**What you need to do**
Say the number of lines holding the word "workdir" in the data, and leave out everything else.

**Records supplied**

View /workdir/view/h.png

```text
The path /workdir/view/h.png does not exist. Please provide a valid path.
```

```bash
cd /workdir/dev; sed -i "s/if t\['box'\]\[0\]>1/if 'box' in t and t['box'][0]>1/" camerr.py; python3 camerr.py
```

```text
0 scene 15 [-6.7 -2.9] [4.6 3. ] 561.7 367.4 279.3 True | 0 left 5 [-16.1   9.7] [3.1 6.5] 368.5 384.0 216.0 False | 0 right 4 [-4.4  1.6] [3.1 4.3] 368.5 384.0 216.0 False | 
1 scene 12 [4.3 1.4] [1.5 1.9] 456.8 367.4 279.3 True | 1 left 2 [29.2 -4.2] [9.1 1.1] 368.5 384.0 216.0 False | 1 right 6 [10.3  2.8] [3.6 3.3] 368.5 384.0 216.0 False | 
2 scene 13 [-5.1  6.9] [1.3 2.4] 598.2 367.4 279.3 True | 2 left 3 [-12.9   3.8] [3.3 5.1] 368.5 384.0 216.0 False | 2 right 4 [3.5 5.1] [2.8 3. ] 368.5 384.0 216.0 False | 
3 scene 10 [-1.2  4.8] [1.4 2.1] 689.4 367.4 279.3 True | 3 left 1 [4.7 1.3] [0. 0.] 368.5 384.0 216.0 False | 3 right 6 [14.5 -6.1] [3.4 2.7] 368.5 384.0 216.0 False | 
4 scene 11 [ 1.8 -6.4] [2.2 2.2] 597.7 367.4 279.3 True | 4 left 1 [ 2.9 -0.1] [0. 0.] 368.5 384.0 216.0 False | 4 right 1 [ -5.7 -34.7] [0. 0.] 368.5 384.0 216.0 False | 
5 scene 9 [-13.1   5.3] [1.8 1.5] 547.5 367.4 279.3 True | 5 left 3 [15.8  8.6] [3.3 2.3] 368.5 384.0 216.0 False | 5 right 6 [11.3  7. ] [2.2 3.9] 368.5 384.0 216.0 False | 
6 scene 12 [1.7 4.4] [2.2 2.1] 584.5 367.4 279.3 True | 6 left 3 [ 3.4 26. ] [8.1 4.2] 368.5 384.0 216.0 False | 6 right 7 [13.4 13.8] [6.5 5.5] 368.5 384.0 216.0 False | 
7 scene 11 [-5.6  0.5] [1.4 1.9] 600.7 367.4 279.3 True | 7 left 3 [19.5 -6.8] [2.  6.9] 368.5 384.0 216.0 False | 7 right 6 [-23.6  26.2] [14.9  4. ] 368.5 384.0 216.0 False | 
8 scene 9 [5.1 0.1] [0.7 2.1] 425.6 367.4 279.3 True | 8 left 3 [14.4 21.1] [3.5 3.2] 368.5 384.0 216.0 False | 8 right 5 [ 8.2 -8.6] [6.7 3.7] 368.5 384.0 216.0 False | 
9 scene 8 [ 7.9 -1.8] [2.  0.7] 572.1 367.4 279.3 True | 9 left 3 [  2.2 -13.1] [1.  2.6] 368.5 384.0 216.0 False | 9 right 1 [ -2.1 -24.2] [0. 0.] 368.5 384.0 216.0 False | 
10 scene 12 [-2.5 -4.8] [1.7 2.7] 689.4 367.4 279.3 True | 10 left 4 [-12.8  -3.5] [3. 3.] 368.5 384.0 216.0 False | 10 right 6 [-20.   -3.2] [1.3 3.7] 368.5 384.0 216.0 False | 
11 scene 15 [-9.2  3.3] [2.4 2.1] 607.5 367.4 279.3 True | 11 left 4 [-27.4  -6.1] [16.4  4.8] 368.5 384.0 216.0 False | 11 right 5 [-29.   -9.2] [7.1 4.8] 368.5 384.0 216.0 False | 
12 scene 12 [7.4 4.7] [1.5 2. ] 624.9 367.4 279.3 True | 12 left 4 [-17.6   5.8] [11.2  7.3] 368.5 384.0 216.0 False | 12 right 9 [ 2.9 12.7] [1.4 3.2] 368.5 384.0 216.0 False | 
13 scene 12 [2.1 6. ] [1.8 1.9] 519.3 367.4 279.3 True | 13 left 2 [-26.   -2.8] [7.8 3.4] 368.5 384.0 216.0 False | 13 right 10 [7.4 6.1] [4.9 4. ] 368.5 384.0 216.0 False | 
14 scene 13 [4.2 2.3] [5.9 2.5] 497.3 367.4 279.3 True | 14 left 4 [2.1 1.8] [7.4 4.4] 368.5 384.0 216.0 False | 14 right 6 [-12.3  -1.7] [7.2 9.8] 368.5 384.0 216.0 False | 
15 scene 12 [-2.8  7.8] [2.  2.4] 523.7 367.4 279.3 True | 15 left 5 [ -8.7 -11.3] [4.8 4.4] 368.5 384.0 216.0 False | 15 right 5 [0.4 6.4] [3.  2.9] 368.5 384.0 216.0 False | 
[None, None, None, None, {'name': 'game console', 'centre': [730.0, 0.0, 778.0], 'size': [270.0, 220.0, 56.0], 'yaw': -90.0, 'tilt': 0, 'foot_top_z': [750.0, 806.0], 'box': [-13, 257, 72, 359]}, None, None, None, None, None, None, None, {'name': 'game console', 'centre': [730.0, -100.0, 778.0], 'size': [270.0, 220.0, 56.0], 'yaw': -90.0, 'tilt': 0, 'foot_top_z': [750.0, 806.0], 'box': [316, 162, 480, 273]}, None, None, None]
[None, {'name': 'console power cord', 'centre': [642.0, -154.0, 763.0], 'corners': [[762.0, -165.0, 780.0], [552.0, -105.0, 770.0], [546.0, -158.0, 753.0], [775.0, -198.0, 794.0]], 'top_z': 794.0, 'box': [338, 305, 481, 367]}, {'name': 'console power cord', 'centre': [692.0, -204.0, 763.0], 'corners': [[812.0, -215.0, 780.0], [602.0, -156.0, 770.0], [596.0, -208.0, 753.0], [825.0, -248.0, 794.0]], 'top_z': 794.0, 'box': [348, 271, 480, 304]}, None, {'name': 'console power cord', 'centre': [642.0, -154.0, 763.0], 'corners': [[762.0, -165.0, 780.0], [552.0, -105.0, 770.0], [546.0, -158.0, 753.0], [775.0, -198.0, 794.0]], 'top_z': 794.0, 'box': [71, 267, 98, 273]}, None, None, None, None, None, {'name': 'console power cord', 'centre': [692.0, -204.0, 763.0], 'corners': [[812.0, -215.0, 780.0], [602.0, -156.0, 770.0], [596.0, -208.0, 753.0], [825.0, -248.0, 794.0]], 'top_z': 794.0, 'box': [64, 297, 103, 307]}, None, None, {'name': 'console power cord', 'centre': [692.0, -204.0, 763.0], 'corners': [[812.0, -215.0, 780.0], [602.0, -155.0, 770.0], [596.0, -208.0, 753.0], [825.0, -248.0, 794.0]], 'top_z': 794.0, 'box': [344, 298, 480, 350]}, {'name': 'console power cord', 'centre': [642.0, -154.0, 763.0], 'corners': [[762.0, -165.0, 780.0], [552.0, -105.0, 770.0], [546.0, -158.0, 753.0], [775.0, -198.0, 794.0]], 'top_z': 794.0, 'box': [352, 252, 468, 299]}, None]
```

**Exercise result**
3